9. Triceps Extension
Work the group of muscles running along the back of your arm between your shoulder and elbow with this triceps overhead extension.
- Grasp the band with your right hand approximately six inches from the end of the band so that the longer side is closer to your body when your palm faces backward.
- Extend your right arm up over your head so that the long side of the band is dangling behind your back.
- Bend your right elbow, dropping your right hand behind your head to approximately neck-height.
- Reach behind your body with your left hand and grasp the long end of the resistance band at your mid-back. This is the starting position.
- Keeping your left hand fixed and your right elbow close to your ear, extend your right hand directly above your head, pulling the band taut.
- Reverse the movement, lowering your hand back behind your head.
- Perform 12 repetitions on one side before switching sides. Perform two sets.
10. Lateral Raise
Work your shoulders independently with the lateral shoulder raise.
- Step on the resistance band with your left foot so that approximately six inches of band extends to the left of your foot.

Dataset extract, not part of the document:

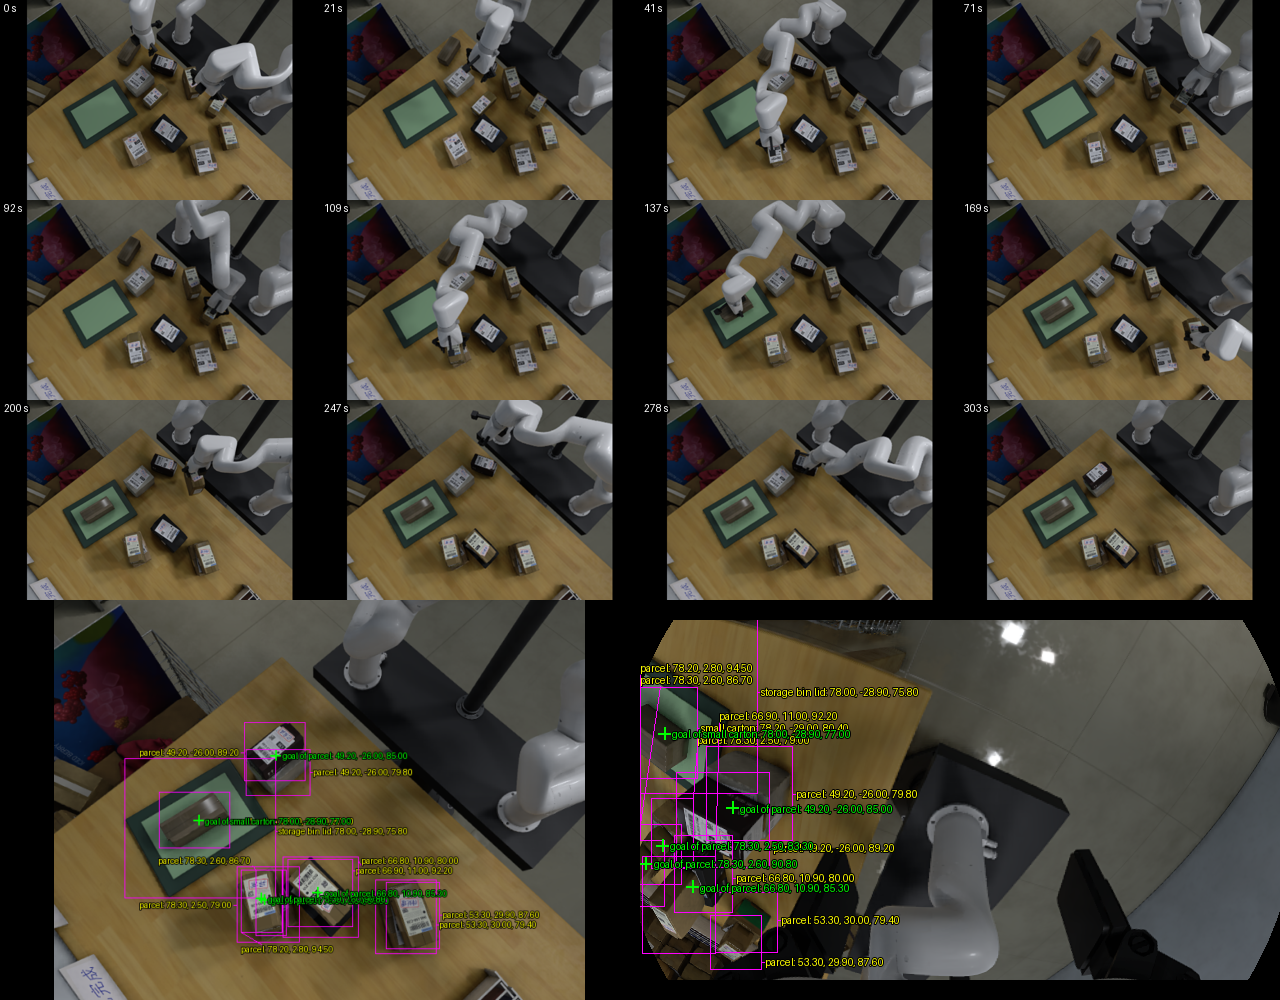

- Grab the opposite end of the resistance band with your right hand, your palm facing backward, your hand directly in front of your right thigh. Step backward with your right foot for support, allowing both knees to slightly bend.
- From this position, keeping your arm completely straight, extend your right arm directly out to the side until your right arm is parallel to the ground.
- Reverse the movement and lower your hand back to your thigh.
- Perform 12 repetitions to each side. Perform two sets.
The thing I love the most about resistance bands is how easy they are to take with you. I carry one in my purse at all times, just in case I get a couple free minutes to fit in an extra fitness routine during the day. They’re also the perfect solution for people who travel frequently for work, or for those who want to continue to exercise while on vacation. A full set of bands usually costs less than $35 (e.g. Black Mountain Resistance Band Set), weighs less than a pound, and can be rolled up to fit in small spaces.
Have you done a resistance band workout? Do you have any favorite routines?